We gave close attention through the British Columbia provincial election last October. Ted feels concern that a strong majority government replaced the effective minority government in Victoria and remains troubled by elements of the direction Canada’s federal government in Ottawa continues to take.
Adam, Angela’s red haired Standard Poodle, continues to endear himself to us all. He no longer sees his “friends” often but he loves to greet and offer in play whenever he meets other dogs. Adam did make a few new puppy friends to whom he serves as a role model. Adam keeps Ladner well mapped and his chosen walking routes when we walk are many and varied. Twice daily walks, preferably long, are compulsory with this dog; supper is optional. Adam guarantees that Ted and Angela exercise. As winter returned to us, we enjoyed south Delta’s annual return of vast flocks of Snow Geese, many now continued on to the Skagit River delta and/or California’s Sacramento Valley. Trumpeter Swans are back on various farm fields. Resident Bald Eagles have now returned to renovate their nests. Very soon, trees along Highway 10 will burst into our annual crop of transient Bald Eagles.

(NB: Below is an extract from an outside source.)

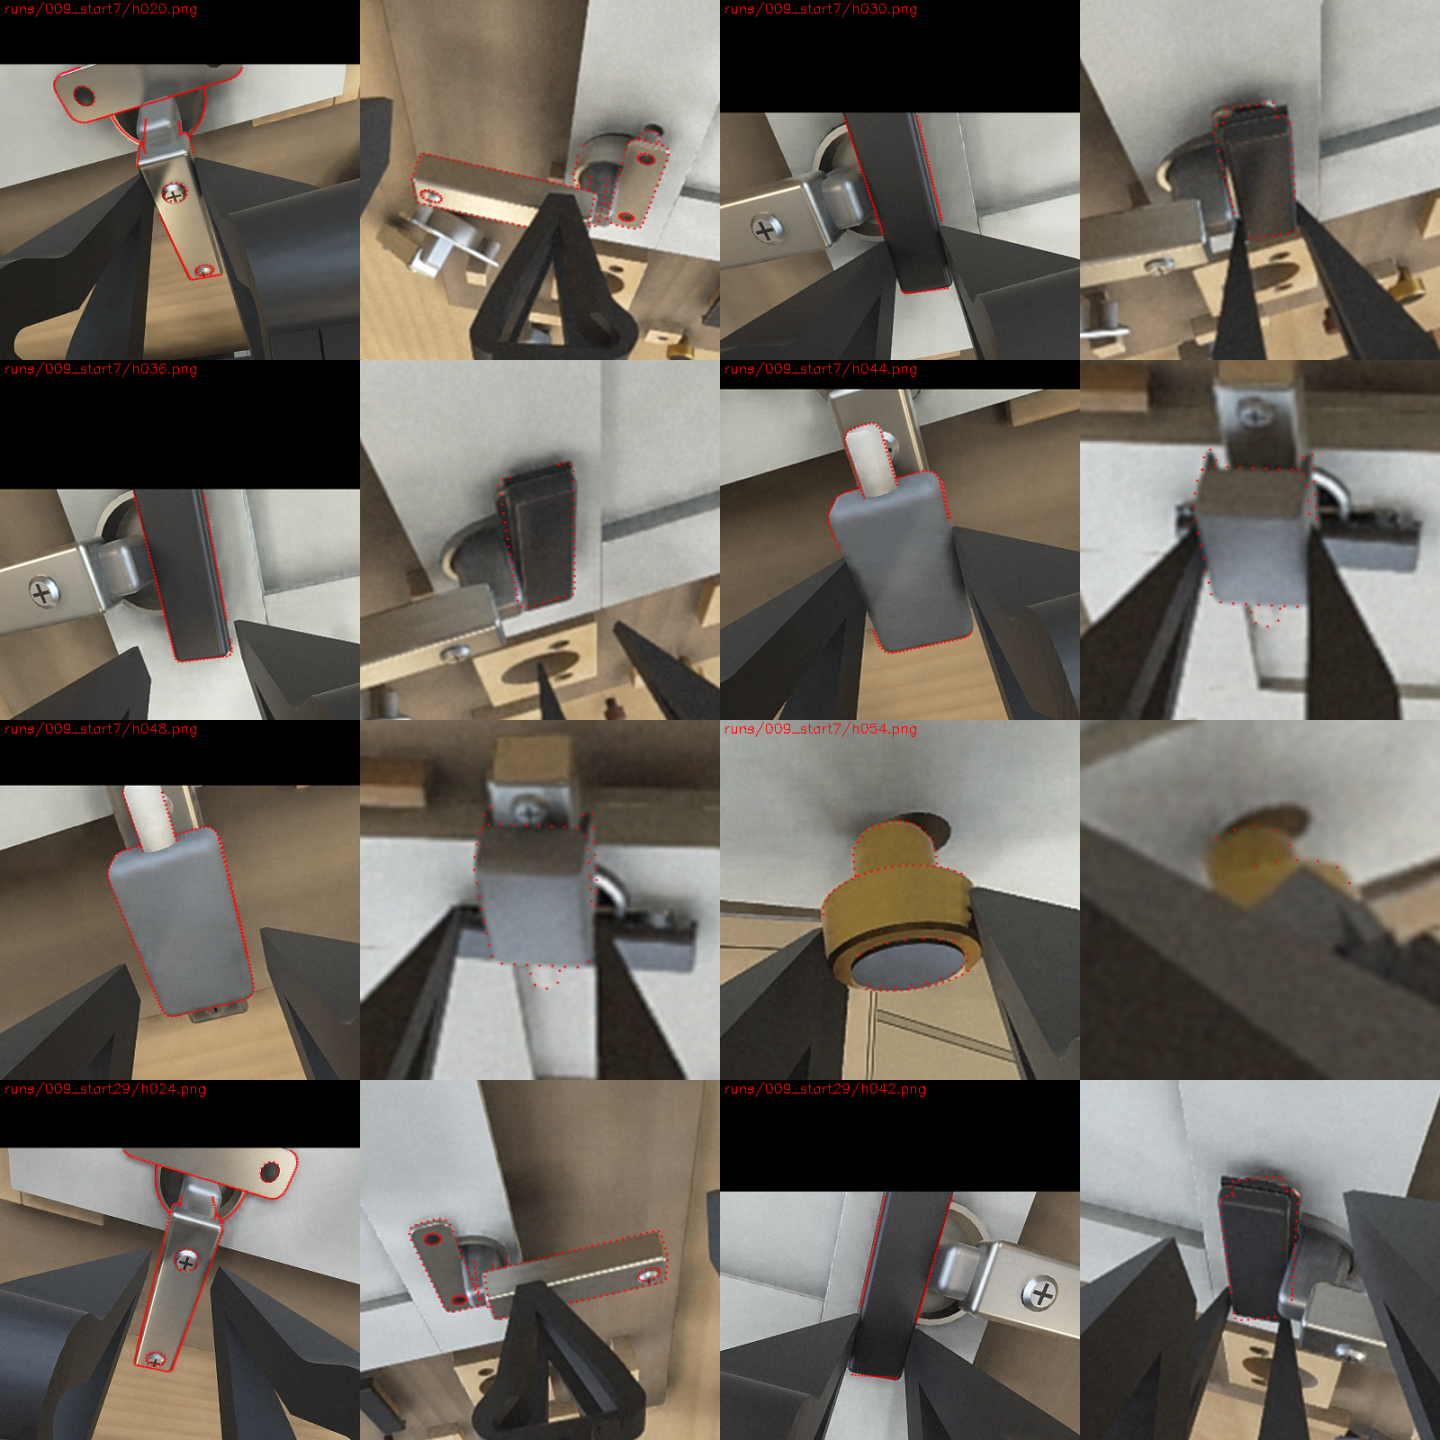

At home, our bird feeder remains frequented by Chickadees, House Finches, Juncos, Song Sparrows, White Crowned Sparrows, Spotted Towhees, the occasional Nuthatch, Downy Woodpeckers, and Northern Flickers while Anna’s Hummingbirds use their feeder as frequently ever and Steller’s Jays enjoy our steady supply of in-shell peanuts. The Jays know Ted and have him well trained to keep the peanuts coming. We continue to enjoy the George C Reifel Migratory Bird Sanctuary although COVID-19 has limited our visits.Ted has slowed his efforts to seek players to experiment with his invented team sports of Two Ball and Delta. He also keeps up his web presence for the games, but has lacked activity to post to the site blog, or on Facebook. These continue to catch occasional attention world-wide, but he still awaits word of anyone actually playing either game. You remain invited to have a look and, perhaps, to draw the games to the attention of sport minded people you may know.
And now we look forward to 2021, to COVID-19 vaccination, and a more normal year. Recent weeks, of course, have filled us with Christmas preparations. We hope yours have gone well and we wish you a Merry and Blessed Christmas and all happiness in the New Year.
With our Christmas love,
Ted, Tina, David, and Angela.
P. S. That this letter arrives on Christmas Eve is entirely deliberate.
Blwyddyn Newydd Dda! Happy New Year! Felice Nuovo Anno!